36 Macquarie also submitted that it was relevant that the appellant said he did not need any instruction on how to enter the manhole. That is not determinative of whether Macquarie breached its duty of care to the appellant by failing to give an instruction. A person may not perceive that there is a risk of injury by undertaking an activity in a particular way and that may be the very reason that person needs either to be warned of such risk, or to be instructed as to how to engage in the activity. However, the appellant's evidence is not irrelevant, as I explain below.
37 Macquarie next submitted that this is not a case where an instruction was required, as was apparent from Mr Flaherty's evidence reproduced above at [14]. Macquarie contended that Mr Flaherty's evidence was proof positive that a decision on how to enter into the manhole was an ordinary matter for persons regularly engaged in that activity. Accordingly, no warning or special instruction was required. The task was "so simple and obvious a matter requiring neither special skill [nor] knowledge to decide and ordinarily treated it as a matter for the man doing the job": see O'Connor v Commissioner for Government Transport [1954] HCA 11 at [5]; (1954) 100 CLR 225 at 230. In O'Connor, the Court pointed out, at 229 [4], that an employer owes a duty to take reasonable care for the safety of its workers:
"… by providing proper and adequate means of carrying out his work without unnecessary risk, by warning him of unusual or unexpected risks, and by instructing him in the performance of his work where instructions might reasonably be thought to be required to secure him from danger of injury ." (Emphasis added)
38 The point of Macquarie's submission was that there were no unusual or unexpected risks related to the manhole or the means of accessing it, and thus there was no need for instruction.
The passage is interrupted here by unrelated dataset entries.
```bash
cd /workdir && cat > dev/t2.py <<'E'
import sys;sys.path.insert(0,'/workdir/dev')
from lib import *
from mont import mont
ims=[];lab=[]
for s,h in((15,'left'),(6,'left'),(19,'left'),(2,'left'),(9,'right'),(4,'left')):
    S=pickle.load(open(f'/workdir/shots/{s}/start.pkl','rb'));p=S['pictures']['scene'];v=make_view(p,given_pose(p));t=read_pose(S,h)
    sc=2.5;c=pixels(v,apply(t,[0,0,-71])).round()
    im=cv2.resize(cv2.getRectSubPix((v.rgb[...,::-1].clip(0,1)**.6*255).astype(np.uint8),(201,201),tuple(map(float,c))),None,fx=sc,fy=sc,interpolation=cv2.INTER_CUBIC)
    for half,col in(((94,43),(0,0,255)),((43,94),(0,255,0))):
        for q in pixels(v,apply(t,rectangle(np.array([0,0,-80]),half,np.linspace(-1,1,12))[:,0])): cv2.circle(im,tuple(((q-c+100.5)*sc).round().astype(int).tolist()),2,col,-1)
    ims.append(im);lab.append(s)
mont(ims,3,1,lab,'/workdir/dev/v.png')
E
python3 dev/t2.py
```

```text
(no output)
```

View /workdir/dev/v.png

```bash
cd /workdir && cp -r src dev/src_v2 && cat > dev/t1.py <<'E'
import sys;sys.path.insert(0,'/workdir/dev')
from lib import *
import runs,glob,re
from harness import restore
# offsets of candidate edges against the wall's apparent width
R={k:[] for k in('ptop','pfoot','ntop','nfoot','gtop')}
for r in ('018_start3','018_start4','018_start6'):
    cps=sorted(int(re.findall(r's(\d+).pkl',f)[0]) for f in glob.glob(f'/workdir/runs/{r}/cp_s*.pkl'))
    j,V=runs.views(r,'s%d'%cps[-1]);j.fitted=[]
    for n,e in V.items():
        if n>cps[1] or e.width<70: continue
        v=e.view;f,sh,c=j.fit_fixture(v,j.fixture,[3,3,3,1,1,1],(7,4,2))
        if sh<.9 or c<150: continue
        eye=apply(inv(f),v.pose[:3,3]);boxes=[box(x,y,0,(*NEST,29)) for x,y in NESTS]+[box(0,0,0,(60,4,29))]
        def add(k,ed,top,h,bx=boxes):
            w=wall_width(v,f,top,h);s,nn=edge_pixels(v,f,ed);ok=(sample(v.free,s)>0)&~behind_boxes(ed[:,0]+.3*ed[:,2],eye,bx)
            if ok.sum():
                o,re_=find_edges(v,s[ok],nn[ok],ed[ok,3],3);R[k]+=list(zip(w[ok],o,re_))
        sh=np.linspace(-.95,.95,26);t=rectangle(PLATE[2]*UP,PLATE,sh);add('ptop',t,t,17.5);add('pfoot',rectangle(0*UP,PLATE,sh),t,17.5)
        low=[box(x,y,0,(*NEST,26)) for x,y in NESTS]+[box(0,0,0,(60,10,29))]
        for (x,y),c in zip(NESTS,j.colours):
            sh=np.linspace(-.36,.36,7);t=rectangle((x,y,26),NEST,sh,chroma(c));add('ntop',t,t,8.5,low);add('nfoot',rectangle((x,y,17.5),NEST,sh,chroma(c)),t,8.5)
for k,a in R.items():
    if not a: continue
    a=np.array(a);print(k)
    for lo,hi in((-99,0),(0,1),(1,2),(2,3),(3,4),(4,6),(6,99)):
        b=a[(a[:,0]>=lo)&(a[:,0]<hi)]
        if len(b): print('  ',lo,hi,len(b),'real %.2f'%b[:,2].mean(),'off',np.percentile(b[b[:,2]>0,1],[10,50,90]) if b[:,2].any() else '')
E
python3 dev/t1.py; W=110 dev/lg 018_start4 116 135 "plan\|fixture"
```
The structure of a manhole is such that the means of accessing it are limited. However, there was no suggestion that there was anything unusual about this manhole. Further, the step was positioned appropriately between the entrance to the manhole and the floor. The step itself was flat so that it did not provide any risk of inadvertent slippage, as might have been the case if it was, for example, cylindrical.
39 Further, neither the appellant, nor any of the witnesses, including Dr Hill, said that the access to or the structure of the manhole were such that instruction was needed on the safe means of accessing it. The appellant gave evidence that he did not need instruction, but as I have indicated, that evidence is not determinative as to whether instruction was required. However, if the persons using the manhole on a regular basis regarded the task of accessing it as an ordinary matter for which no warning was required, and if there was no unusual risk in what was otherwise considered to be an ordinary task, it is unlikely that instruction was necessary.
40 The statement in O'Connor was made in the context of employer and employee. Nonetheless, it is applicable to Macquarie's duty as occupier, given that the manhole was part of an installation owned and operated by it. For the reasons I have given, this is not a case where instructions were reasonably required to be given.
41 This conclusion also disposes of the appeal. However, I will deal briefly with the other matters raised on the appeal.